That I’m already graciously blessed with a good range of abilities and opportunities to hone them simply isn’t enough. I chat to a friend who’s particularly good at sewing, and wish I could do that; I hear someone effortlessly harmonise as we sing in church, and wish I could do that; I enjoy some kind of delicious food item that someone else has creatively prepared, and wish I could do that. Even if the skill in question is one in which I do already have some measure of proficiency, every superior demonstration of it at someone else’s hand is an occasion for my covetousness to rear its ugly head. It’s not that I want to exchange my current abilities for an alternative set, but that I want to supplement and augment them in almost every conceivable direction. Exactly like Lenka and the poor mixed-up chameleon, I want to be everything at once.
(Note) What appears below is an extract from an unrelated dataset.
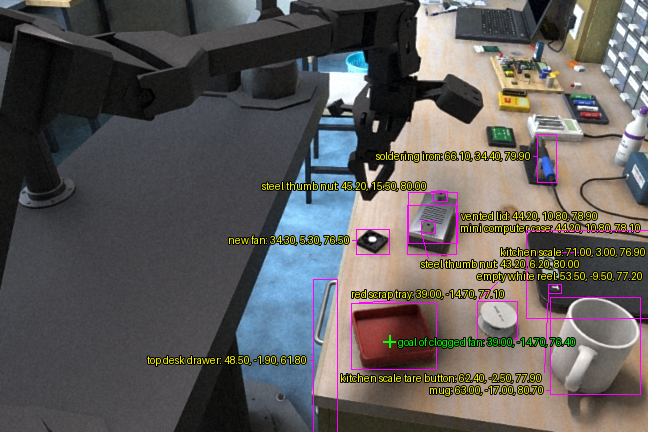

So what am I saying? That it’s an infringement of the tenth commandment ever to want to learn a new skill? That we sin every time we ever aspire to anything? Unsurprisingly, no. Covetousness isn’t wrong because it involves the desiring of something; there are all sorts of things it’s very right to desire, like the vindication of a just cause, or the love of one’s spouse, or the coming of the kingdom of God. Rather, covetousness is wrong because it involves the selfish desiring of something despite the fact that said something belongs to somebody else. You shall not covet … anything that is your neighbour’s. The implication, inescapably, is, “I would rather I had that good thing than you did.”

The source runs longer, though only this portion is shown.